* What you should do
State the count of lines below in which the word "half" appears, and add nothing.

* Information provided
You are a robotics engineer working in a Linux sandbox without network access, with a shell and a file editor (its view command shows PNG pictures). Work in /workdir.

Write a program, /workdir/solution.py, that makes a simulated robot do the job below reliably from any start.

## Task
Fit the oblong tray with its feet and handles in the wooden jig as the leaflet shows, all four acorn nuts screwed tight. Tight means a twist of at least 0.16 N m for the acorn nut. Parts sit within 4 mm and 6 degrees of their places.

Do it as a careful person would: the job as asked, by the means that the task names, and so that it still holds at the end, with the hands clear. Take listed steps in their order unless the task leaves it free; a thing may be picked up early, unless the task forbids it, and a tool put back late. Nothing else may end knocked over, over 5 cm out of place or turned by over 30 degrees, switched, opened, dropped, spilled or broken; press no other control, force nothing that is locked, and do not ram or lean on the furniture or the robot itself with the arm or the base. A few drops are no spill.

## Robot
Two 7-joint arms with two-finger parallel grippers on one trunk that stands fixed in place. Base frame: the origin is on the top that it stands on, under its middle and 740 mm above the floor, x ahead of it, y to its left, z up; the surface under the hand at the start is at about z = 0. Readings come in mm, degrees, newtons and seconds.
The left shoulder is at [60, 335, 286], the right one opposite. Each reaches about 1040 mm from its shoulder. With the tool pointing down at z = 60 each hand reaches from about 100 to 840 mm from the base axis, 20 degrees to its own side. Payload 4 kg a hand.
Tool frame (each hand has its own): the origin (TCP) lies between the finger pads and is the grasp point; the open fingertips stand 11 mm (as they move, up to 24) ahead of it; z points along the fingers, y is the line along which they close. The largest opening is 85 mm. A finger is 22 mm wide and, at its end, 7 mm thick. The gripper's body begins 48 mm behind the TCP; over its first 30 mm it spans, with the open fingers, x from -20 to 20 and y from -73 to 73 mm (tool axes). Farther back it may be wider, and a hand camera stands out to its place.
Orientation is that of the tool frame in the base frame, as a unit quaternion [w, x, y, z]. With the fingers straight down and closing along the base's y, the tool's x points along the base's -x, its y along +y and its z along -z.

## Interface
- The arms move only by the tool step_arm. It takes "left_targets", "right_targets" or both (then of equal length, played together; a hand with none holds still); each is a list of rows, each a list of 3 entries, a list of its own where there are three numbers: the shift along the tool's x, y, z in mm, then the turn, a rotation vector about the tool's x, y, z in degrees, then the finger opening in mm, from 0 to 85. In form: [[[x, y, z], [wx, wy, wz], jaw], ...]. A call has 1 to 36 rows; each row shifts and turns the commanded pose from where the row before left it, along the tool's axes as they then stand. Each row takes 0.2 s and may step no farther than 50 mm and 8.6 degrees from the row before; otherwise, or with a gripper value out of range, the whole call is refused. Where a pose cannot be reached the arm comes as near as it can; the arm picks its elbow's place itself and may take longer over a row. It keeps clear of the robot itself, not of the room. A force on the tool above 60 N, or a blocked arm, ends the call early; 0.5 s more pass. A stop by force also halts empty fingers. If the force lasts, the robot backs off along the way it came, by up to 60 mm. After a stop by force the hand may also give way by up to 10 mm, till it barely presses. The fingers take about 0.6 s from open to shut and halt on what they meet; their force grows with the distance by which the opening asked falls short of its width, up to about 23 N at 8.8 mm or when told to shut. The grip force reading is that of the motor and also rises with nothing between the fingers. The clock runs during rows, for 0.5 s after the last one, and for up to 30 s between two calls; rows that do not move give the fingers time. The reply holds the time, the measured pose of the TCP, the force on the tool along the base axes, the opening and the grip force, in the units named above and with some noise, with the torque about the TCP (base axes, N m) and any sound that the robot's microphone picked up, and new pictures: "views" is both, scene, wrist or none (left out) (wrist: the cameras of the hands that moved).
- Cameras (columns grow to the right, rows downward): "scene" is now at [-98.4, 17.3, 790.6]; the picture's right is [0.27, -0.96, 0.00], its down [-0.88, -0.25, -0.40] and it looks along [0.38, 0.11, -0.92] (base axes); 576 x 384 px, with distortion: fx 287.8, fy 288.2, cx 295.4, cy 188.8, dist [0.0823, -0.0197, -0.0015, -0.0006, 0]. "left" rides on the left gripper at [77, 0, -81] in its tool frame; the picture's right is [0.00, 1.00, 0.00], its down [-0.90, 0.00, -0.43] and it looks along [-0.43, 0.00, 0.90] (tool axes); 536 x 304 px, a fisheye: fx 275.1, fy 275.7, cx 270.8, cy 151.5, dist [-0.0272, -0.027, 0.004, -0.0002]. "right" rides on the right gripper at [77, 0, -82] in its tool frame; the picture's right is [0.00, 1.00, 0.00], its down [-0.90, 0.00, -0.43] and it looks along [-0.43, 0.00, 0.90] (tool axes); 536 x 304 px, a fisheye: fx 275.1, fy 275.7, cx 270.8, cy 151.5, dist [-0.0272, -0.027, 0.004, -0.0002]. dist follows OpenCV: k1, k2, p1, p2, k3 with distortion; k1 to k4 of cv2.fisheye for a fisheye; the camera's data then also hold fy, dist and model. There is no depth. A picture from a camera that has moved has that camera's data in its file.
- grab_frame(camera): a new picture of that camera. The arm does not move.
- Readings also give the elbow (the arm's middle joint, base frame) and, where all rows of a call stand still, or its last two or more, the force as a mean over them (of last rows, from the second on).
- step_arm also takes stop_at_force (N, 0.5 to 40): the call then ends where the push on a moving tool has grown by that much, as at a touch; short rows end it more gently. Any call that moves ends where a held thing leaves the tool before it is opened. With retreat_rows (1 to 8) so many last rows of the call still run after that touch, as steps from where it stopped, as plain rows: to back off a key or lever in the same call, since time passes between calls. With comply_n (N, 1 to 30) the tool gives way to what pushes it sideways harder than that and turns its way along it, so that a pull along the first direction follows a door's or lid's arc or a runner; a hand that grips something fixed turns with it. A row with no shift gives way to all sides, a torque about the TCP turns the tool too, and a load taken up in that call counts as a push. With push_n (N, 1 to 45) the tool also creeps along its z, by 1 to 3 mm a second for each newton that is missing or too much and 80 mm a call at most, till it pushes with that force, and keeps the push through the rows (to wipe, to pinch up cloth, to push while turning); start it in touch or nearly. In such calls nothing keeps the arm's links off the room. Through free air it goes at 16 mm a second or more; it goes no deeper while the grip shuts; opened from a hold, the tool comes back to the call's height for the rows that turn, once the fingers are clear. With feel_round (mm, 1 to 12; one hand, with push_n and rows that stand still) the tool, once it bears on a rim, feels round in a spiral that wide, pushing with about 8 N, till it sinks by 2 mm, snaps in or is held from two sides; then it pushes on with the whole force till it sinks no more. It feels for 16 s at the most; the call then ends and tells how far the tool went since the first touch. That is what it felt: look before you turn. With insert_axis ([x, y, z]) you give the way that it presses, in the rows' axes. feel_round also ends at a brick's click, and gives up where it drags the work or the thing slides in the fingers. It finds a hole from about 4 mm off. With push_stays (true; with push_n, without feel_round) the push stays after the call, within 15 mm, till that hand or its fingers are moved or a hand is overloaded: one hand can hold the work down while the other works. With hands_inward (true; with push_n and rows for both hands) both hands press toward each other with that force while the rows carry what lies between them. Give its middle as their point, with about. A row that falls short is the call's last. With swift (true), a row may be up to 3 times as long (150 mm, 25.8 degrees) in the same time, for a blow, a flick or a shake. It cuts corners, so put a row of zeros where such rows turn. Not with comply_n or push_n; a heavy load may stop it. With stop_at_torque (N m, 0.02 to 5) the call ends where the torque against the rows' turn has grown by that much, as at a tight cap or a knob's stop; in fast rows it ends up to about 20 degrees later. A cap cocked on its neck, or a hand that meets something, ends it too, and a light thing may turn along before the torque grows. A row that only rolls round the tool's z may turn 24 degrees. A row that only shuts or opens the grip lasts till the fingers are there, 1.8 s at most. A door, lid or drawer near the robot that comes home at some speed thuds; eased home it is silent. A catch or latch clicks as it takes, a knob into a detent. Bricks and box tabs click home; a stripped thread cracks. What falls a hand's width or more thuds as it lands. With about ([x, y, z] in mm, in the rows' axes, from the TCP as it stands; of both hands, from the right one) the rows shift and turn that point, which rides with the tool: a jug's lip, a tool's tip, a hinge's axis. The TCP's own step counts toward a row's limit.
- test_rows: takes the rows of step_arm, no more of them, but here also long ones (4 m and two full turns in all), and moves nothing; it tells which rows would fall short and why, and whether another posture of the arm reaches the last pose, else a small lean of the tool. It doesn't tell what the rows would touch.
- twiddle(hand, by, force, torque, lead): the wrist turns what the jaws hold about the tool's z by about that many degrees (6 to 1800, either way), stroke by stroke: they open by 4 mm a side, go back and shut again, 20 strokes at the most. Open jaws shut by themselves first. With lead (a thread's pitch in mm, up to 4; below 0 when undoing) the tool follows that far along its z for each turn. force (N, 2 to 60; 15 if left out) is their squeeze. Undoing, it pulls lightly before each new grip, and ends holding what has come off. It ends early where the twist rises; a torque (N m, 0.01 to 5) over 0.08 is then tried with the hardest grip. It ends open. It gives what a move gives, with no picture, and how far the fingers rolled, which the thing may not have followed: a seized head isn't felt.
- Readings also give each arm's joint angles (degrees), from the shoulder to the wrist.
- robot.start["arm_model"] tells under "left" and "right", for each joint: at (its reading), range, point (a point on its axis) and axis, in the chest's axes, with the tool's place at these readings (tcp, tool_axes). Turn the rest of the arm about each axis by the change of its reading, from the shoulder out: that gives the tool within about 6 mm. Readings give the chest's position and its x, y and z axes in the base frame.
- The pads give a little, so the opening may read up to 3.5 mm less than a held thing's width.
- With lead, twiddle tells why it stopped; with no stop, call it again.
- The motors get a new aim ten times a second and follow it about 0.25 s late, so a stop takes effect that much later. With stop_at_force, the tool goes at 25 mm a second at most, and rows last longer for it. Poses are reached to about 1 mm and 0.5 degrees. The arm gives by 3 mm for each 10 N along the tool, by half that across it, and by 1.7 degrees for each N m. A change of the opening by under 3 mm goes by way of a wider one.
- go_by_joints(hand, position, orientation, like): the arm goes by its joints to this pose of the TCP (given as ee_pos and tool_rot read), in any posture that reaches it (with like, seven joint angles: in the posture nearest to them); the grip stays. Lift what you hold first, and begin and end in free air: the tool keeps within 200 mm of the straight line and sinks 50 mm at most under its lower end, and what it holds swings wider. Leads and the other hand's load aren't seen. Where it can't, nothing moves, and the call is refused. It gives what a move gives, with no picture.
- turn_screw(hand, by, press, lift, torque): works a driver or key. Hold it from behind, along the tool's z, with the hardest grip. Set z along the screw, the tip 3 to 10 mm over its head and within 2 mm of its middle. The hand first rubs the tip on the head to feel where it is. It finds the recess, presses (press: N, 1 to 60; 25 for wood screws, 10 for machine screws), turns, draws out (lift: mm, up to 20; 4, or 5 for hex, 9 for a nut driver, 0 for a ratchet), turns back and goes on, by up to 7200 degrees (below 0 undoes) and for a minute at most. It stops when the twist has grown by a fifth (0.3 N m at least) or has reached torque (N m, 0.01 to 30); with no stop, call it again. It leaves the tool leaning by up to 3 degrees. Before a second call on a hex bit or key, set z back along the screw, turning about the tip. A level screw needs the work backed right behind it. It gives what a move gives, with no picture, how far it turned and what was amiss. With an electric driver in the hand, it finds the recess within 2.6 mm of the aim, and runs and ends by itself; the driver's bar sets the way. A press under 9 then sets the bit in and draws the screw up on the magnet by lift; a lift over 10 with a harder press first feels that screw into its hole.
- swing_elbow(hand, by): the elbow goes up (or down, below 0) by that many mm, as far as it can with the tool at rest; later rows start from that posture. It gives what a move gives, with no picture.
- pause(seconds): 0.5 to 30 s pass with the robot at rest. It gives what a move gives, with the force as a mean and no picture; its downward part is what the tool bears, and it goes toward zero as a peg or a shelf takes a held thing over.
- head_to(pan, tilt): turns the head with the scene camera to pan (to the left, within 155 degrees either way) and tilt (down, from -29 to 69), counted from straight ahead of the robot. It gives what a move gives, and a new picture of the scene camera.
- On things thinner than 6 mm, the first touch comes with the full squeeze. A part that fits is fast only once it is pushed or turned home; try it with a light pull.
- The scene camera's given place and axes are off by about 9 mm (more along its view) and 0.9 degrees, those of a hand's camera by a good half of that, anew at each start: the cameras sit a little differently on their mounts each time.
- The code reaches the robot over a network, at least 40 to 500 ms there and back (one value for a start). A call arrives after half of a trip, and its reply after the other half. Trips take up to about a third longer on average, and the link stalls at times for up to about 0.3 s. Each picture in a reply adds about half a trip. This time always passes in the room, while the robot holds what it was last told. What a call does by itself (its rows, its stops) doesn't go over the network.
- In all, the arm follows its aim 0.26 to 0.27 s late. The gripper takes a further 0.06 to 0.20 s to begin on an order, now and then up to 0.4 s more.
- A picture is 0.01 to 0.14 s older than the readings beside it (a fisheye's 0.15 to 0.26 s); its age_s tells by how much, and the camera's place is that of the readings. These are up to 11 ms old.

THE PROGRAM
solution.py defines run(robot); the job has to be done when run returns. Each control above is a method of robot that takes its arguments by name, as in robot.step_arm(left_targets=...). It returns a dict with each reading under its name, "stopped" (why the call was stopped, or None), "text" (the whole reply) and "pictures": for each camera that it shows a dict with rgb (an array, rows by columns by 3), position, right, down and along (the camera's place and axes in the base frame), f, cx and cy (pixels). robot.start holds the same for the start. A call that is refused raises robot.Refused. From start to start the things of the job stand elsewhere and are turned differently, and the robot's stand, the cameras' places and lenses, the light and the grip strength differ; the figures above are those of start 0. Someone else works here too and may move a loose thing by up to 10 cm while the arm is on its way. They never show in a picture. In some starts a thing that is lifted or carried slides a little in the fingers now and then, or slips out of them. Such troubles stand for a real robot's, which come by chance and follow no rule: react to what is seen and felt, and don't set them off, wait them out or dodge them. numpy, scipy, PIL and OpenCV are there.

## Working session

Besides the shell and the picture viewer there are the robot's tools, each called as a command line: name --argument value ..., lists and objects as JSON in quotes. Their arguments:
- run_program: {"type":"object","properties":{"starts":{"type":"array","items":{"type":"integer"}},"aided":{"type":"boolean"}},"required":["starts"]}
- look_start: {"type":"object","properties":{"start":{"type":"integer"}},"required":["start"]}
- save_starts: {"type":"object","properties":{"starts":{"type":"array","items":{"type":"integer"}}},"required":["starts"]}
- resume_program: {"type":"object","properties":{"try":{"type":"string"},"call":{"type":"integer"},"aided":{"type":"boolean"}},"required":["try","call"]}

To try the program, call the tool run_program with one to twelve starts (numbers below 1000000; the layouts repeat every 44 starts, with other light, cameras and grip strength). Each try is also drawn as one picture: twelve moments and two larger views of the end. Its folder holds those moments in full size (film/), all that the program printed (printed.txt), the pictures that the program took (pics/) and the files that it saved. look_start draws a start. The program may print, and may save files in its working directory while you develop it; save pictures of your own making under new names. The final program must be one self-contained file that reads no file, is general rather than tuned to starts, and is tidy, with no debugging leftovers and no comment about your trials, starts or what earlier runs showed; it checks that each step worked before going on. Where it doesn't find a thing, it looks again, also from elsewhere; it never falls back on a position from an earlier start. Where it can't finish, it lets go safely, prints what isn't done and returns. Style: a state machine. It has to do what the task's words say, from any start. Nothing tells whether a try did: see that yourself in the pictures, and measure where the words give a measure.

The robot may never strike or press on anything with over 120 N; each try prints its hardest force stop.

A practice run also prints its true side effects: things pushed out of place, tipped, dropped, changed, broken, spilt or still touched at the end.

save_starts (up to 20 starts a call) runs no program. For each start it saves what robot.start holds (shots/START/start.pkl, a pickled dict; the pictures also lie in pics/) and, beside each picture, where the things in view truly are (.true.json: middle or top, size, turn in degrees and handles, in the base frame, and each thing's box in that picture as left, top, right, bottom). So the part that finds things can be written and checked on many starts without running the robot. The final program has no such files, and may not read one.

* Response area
3